Exemplifying the Israeli military strategy known as ‘knock on the roof’, in the early hours of 9 January 2009, an anti-tank missile was fired at the Salha family home in Beit Lahiya, Northern Gaza. It shook the building. This supported Israel’s claim that it was providing adequate warning to civilians of an imminent attack. Three minutes later a bomb struck and destroyed the house. Six people were killed, all women and children.
On 28 August 2013, Forensic Architecture interviewed two of the surviving members of the Salha family in Gaza by satellite link. Together they constructed a 3D model of their home, piecing together the events of that night, and constructing a timeline of their movements after the first missile hit.
The investigation formed part of the UN Special Rapporteur for Counter Terrorism and Human Rights report to the UN General Assembly.

A witness, who preferred to remain anonymous, sought to deliver testimony regarding a drone strike on her house in Mir Ali, North Waziristan on 4 October 2010. Some of the details of the strike however, were obscured from her memory.

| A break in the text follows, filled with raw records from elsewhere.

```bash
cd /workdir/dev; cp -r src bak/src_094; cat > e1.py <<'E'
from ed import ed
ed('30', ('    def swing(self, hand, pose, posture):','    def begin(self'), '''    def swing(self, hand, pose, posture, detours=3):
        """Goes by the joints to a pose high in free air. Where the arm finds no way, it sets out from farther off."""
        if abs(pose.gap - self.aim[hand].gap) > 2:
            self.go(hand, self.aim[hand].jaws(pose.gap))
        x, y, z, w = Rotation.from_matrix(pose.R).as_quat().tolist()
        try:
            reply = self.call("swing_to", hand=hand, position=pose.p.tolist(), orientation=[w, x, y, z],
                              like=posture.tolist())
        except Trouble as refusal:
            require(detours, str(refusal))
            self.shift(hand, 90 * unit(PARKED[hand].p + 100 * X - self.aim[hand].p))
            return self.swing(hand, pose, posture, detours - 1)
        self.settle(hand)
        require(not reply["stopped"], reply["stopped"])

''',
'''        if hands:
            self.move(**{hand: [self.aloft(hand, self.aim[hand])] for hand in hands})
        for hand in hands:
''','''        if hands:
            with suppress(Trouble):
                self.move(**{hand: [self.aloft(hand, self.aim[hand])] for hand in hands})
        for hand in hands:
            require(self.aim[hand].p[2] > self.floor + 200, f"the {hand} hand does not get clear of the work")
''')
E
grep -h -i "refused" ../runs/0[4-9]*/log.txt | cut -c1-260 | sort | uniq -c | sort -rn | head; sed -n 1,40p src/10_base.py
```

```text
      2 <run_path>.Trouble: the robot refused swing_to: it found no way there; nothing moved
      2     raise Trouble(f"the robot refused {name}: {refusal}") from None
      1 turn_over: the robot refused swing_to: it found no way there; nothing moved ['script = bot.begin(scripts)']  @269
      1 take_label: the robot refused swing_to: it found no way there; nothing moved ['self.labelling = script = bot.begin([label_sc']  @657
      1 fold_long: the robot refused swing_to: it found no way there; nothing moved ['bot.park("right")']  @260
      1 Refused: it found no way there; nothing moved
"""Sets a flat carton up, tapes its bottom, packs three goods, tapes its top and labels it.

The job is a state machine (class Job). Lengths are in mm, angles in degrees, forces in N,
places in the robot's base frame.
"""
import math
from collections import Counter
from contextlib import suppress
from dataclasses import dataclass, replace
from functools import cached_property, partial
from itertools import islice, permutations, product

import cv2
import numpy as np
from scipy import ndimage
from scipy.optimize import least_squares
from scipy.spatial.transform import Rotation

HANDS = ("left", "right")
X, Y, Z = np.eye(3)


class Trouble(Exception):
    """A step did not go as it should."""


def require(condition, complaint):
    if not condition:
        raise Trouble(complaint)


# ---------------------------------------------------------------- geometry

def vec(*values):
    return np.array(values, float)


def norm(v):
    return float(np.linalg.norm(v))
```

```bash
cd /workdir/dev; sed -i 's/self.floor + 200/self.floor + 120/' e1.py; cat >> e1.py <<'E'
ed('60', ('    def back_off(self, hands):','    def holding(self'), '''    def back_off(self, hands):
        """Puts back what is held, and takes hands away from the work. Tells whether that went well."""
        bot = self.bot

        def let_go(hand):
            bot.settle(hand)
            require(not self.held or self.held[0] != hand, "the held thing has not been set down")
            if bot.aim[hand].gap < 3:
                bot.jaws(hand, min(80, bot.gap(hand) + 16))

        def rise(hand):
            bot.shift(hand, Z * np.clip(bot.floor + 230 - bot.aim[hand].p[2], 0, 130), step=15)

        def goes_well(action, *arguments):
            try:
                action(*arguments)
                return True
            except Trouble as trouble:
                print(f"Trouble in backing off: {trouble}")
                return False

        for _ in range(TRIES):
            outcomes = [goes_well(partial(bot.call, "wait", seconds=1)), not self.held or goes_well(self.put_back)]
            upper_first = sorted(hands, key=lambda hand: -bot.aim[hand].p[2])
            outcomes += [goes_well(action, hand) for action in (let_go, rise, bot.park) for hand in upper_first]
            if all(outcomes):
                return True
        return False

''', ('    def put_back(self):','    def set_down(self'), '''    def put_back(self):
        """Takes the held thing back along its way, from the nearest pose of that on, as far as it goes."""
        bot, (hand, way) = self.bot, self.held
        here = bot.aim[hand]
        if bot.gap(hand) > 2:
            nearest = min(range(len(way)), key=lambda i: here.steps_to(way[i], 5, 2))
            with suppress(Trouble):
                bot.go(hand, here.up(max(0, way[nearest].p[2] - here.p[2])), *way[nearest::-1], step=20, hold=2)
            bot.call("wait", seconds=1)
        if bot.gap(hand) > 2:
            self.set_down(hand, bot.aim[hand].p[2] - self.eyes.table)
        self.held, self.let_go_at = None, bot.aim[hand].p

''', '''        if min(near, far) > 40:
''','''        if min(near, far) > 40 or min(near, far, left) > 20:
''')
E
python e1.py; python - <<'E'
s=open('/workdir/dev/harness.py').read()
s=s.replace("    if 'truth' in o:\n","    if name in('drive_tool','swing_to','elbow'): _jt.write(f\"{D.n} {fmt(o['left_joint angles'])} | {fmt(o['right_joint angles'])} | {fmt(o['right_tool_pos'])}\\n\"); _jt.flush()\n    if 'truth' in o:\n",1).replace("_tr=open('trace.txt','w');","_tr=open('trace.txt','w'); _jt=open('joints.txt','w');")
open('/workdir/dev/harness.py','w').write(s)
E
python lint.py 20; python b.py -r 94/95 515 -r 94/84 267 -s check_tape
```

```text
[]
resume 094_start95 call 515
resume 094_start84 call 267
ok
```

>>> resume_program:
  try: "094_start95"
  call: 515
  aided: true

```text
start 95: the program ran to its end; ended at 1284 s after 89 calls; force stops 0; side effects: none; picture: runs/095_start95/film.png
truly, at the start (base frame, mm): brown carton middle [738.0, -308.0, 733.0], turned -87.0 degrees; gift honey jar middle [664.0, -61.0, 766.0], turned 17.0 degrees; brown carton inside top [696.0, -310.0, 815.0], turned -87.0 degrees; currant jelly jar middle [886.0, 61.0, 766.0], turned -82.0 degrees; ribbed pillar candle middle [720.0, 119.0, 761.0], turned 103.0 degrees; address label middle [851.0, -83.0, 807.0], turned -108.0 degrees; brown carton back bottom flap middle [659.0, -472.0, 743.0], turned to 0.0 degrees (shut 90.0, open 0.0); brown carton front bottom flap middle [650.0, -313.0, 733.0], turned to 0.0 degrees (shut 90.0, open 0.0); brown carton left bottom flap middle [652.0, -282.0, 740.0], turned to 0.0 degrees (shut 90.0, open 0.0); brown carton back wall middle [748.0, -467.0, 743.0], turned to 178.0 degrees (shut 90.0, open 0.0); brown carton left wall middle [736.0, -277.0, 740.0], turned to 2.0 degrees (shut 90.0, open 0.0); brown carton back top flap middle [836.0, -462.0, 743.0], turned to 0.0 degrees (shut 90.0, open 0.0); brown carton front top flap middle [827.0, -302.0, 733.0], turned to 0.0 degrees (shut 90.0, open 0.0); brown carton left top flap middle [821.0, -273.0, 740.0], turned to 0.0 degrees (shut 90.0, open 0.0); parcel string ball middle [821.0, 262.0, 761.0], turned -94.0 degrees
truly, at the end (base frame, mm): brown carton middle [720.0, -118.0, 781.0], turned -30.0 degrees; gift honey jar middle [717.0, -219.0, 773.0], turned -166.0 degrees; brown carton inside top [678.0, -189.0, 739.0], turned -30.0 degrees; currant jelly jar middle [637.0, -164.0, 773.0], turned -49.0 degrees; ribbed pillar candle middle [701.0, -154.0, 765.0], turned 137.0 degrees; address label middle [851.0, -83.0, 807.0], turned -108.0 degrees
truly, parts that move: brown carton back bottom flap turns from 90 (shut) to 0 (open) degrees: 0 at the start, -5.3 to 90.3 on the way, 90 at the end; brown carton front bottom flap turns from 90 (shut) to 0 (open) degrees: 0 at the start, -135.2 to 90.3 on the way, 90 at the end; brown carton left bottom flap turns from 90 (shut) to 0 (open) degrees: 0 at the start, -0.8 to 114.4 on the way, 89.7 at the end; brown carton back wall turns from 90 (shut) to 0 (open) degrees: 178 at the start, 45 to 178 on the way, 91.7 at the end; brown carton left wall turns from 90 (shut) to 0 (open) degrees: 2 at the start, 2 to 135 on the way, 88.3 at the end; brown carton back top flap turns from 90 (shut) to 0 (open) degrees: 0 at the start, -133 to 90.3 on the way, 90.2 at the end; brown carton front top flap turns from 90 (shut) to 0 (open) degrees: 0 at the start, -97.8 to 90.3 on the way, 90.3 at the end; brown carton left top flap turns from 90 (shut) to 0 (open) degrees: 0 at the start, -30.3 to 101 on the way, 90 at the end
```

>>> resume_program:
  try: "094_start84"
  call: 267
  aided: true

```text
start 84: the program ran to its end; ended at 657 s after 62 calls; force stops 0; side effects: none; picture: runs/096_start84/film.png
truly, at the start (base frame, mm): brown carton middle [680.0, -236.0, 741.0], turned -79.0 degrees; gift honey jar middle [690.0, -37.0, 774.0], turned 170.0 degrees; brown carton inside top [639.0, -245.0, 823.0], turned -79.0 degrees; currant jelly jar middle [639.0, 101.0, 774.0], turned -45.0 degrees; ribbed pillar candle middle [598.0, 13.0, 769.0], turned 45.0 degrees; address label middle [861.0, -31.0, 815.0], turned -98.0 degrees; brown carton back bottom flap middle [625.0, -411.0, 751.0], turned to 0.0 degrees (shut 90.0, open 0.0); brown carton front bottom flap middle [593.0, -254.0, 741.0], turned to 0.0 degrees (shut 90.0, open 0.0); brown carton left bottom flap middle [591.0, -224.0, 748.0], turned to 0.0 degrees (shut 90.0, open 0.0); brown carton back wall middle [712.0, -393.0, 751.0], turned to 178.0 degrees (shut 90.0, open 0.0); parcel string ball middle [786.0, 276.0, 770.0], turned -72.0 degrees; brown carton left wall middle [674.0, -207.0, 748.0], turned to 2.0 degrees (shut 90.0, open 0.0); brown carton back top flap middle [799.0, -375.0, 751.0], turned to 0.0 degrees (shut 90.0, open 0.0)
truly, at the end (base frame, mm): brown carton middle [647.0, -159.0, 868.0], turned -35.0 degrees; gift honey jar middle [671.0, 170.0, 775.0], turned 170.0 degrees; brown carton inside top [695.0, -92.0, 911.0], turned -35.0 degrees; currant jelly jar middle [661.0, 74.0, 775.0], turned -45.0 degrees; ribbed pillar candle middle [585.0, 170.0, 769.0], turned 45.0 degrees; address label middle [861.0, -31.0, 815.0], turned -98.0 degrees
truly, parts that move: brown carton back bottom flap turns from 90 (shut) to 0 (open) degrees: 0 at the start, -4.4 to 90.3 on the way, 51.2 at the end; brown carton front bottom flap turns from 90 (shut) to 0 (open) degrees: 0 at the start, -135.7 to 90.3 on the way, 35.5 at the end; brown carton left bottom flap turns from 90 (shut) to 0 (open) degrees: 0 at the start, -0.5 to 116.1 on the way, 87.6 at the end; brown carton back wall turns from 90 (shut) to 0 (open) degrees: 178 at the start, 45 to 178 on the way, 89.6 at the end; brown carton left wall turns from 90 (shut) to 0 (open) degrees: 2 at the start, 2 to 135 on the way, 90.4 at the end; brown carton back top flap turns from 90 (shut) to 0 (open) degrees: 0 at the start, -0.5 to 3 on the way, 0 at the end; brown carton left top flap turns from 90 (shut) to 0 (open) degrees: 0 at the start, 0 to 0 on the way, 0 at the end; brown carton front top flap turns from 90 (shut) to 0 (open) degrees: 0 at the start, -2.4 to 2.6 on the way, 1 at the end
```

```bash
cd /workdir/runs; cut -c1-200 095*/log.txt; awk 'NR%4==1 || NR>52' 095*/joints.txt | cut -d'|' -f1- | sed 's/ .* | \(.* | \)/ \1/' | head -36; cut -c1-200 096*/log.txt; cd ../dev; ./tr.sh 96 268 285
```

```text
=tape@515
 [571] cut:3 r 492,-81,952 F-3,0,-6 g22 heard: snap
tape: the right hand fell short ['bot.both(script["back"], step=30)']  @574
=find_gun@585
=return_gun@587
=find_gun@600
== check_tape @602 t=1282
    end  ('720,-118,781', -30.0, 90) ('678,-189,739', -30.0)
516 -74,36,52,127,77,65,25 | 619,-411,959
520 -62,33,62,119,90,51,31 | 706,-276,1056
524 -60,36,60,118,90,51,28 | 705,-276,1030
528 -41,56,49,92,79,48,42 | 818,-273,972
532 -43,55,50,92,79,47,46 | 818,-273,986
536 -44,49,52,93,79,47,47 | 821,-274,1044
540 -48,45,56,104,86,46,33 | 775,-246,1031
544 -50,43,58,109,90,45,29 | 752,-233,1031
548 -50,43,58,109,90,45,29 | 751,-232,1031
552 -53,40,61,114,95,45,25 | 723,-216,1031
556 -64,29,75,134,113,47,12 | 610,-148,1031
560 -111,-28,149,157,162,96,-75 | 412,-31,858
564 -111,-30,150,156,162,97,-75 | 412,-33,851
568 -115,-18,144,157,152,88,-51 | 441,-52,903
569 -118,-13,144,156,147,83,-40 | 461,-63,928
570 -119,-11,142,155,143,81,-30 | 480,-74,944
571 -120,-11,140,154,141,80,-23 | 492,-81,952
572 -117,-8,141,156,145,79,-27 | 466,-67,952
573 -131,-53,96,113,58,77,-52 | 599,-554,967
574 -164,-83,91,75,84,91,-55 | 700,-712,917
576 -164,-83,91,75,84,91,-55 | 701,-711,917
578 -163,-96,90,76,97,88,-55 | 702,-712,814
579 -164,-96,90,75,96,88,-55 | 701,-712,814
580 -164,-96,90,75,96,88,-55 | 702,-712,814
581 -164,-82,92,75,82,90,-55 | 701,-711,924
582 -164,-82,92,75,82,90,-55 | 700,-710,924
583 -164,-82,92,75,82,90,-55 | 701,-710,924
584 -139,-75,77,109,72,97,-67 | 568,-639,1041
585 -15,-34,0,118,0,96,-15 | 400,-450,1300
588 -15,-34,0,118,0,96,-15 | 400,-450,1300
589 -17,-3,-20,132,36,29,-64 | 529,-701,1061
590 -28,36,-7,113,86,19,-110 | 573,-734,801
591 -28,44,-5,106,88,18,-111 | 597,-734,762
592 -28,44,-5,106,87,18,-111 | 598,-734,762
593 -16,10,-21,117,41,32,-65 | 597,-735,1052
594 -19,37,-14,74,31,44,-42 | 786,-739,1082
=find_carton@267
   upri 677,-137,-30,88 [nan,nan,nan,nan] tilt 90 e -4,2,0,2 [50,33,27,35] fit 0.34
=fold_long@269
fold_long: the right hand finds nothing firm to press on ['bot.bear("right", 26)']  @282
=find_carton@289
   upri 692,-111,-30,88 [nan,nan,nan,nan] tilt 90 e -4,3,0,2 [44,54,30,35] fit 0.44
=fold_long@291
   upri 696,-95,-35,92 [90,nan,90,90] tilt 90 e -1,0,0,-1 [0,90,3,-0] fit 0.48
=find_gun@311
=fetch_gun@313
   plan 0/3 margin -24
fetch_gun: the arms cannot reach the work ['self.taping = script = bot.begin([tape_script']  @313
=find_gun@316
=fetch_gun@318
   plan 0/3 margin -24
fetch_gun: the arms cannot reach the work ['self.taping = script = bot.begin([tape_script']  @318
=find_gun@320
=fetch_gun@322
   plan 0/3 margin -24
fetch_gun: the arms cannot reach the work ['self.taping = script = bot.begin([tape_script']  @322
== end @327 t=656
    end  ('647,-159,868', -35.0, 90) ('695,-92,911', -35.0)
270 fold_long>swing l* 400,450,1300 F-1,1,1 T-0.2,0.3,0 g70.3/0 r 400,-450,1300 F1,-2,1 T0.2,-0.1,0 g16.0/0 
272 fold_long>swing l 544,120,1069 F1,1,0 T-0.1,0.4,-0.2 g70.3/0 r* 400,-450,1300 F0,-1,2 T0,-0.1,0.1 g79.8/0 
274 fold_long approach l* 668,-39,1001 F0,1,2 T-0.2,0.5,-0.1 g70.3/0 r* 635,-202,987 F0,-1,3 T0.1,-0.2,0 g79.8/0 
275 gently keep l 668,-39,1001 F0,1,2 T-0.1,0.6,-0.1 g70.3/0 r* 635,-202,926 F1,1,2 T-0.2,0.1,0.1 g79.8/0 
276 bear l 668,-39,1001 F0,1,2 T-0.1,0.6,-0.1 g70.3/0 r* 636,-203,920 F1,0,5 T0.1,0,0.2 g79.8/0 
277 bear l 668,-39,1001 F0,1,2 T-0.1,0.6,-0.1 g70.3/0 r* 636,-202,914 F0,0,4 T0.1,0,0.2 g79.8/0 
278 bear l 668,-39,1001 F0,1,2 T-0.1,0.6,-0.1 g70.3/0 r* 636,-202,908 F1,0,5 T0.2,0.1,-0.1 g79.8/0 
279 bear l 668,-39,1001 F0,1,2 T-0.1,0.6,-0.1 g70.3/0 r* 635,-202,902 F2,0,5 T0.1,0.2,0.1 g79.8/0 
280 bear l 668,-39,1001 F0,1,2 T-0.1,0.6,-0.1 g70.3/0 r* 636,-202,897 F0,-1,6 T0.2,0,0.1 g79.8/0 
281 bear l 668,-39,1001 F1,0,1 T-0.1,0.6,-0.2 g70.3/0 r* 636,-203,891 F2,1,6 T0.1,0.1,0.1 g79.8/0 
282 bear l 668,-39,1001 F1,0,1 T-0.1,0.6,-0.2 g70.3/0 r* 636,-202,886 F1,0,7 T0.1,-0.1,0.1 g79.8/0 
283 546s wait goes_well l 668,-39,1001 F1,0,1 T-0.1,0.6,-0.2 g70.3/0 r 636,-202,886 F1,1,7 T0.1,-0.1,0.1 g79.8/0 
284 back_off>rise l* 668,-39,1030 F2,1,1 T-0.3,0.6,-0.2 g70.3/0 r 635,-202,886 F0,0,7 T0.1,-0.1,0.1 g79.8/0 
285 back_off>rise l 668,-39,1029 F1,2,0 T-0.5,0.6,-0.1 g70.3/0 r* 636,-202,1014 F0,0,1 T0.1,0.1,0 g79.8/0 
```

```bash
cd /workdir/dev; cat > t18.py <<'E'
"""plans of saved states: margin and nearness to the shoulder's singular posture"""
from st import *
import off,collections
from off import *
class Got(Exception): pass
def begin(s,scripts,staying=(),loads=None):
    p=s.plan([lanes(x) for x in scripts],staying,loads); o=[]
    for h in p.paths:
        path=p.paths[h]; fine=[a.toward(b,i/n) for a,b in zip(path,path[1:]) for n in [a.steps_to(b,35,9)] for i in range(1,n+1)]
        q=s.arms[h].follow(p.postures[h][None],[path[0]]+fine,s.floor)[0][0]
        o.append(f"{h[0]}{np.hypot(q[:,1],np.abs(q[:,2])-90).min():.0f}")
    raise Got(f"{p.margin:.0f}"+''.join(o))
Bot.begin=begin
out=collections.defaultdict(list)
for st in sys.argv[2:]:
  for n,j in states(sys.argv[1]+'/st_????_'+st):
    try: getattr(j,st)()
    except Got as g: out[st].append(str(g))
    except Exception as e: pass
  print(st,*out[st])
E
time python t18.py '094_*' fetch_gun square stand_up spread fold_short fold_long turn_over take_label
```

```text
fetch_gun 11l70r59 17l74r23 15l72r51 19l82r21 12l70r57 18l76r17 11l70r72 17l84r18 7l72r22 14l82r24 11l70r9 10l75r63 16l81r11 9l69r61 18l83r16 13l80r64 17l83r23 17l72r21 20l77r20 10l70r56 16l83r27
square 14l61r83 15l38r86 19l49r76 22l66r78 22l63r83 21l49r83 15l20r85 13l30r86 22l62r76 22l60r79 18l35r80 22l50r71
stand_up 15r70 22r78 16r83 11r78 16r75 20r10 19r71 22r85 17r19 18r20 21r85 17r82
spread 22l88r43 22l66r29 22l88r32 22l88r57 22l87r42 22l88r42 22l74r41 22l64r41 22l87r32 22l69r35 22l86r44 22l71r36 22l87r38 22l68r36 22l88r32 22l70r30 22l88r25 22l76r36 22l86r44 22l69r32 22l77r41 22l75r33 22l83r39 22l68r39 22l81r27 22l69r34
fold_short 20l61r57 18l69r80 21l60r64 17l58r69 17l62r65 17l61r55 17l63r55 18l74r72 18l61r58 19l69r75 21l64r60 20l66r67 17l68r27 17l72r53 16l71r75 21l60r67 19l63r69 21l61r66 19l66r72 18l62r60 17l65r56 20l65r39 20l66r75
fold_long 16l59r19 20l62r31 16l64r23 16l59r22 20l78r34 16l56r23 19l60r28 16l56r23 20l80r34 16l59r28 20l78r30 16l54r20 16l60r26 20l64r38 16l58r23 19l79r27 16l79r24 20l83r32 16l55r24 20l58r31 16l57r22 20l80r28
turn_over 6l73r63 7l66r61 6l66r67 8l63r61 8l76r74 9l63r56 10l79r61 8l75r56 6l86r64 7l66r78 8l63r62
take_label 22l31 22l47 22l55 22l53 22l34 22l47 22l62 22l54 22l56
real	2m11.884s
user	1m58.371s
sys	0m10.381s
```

Working with The European Center for Constitutional and Human Rights (ECCHR) Forensic Architecture helped the witness build a digital model of her house, furnishing it with all the elements she could recollect – doors, windows, rooms, furniture, utensils, and other objects.
A significant element for the witness was a fan. During the modelling process, she returned to it again and again. She seemed uneasy about it, repeatedly adjusting its location. Initially, she placed it as a ceiling-mounted ventilator. Later, she asked to place it as a freestanding fan inside the room. A few moments later, she again shifted its location, taking it outside and placing it within a small courtyard. When ‘walking’ through the model in the digital aftermath of the strike, she recalled that she had found human flesh on the fan’s blades.